Eating Disorder Recovery: What Do You Want to Eat?

When you first start trying to eat like a "normal" person again, there's usually a period when you feel just obsessed by food.

Now, eating disorders are of course functionally obsessed with food anyway - what you are eating, what you aren't eating, how much you're eating, how little you're eating, what you're going to eat and keep, what you're going to eat and "get rid of."

But in early recovery, the feeling of obsession takes on a different quality.  Since it's been however many weeks/months/years since you were "allowed" to eat what you want, suddenly you have to... you know... figure out what it is you want.  At every. single. meal.

Going from not thinking about what you want because there are only certain things you eat in your disordered routine, to having the option of deciding what you actively want to eat, at least three times a day, is an unexpectedly major adjustment.
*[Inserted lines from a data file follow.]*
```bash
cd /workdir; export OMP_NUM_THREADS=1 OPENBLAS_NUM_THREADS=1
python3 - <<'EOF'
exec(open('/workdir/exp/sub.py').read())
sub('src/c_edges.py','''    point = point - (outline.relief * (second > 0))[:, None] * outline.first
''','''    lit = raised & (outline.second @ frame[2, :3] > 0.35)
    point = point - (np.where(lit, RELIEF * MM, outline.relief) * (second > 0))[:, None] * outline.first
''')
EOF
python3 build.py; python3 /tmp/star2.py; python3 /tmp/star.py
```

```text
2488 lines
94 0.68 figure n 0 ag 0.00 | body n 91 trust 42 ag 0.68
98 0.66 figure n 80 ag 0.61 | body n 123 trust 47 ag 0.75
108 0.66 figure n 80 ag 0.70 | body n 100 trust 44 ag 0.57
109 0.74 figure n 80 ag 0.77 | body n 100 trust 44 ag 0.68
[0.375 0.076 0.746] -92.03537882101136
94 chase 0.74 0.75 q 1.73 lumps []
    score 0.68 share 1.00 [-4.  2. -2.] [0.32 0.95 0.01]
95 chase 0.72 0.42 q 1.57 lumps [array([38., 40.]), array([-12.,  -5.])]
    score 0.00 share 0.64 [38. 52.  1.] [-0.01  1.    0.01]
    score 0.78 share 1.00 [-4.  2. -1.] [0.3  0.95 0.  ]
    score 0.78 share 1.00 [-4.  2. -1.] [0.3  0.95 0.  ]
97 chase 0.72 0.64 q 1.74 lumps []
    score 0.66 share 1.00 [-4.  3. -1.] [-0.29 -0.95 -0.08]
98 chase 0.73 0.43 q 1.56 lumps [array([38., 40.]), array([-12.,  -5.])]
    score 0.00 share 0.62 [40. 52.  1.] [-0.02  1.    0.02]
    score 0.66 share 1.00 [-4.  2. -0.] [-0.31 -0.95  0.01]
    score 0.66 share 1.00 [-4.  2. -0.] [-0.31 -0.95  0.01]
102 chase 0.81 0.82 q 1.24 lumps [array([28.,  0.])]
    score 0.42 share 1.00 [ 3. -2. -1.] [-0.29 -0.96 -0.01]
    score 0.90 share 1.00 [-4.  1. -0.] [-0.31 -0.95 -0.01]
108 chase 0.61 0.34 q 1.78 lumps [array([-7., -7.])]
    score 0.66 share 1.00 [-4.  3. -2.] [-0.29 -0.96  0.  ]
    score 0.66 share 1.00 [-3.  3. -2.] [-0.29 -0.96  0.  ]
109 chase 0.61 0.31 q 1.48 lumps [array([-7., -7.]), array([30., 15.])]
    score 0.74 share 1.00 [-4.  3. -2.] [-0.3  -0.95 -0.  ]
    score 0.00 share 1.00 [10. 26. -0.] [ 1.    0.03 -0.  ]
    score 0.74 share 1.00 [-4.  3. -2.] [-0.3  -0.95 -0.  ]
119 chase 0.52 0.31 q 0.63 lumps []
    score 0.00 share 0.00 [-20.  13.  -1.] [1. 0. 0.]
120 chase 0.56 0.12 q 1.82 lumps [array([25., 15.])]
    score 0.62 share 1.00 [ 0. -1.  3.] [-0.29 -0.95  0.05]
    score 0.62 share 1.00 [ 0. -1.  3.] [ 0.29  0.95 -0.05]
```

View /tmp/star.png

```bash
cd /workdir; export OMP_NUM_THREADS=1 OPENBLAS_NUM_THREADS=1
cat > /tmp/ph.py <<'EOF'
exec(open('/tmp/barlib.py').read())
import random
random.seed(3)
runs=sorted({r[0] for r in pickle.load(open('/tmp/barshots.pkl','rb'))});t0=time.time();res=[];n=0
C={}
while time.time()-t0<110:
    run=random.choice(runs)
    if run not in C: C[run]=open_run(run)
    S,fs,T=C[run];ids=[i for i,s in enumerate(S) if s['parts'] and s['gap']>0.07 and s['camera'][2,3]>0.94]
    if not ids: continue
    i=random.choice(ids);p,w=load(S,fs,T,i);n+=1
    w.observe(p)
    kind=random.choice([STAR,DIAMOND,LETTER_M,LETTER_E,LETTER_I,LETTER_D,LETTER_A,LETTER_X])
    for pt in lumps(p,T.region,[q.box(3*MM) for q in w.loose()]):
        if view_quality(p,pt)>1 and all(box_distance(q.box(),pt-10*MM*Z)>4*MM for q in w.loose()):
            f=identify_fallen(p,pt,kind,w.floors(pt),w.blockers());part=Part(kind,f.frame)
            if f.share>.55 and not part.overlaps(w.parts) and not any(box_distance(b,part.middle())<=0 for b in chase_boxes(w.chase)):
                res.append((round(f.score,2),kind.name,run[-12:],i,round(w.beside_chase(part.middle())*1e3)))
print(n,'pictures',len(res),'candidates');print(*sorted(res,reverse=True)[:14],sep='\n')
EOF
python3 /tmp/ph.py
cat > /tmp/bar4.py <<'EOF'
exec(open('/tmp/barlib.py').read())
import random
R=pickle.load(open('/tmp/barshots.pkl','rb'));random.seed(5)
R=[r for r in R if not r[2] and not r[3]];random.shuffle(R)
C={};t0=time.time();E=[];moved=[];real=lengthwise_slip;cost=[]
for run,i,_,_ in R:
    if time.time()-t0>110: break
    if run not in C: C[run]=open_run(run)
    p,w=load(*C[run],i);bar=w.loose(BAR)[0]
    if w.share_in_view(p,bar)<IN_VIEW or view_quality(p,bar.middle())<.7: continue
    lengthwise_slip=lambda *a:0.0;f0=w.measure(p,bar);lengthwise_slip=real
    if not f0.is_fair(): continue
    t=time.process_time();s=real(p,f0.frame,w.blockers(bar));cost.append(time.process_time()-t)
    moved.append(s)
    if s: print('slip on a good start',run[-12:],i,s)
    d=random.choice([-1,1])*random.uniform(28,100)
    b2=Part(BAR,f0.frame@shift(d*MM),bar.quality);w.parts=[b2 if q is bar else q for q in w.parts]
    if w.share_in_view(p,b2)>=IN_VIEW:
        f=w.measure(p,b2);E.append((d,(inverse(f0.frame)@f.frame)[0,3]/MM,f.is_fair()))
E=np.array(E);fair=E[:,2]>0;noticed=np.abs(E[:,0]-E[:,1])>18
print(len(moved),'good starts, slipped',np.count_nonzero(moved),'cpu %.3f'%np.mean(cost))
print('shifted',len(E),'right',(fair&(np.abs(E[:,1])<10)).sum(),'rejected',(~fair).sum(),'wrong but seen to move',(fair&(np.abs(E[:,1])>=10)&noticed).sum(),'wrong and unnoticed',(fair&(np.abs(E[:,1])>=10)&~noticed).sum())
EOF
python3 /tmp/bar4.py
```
I mean, we're talking about, there is a lot of food to choose from, setting aside things like money and assuming you're not working around allergies/sensitivities.  Bagel or toast?  With egg or cream cheese?  Any cheese on that egg?  Any tomato on that?  Or will it be oatmeal or granola and yogurt or yogurt?  What about the fruit on that - strawberries or banana or other berries or mango or kiwi or what? 

Or what if you want to be really brave and eat something everyone else calls "bad"?  I mean, those are all fairly "healthy" foods I just rattled off.

And that's just breakfast. 

And we're still not at the "actually gaining perceptible weight" bit yet.  Oh, no.  That comes later.

No, early on the challenge is all around, "It's okay to want to eat that," but even more so around, "It's okay to have to think about what you want to eat."  Allow me to get cheesy for a sec and extrapolate from there:  "It's okay to think about what you want."

Oh, lord.  Well, I've had my cheese quota for today, then.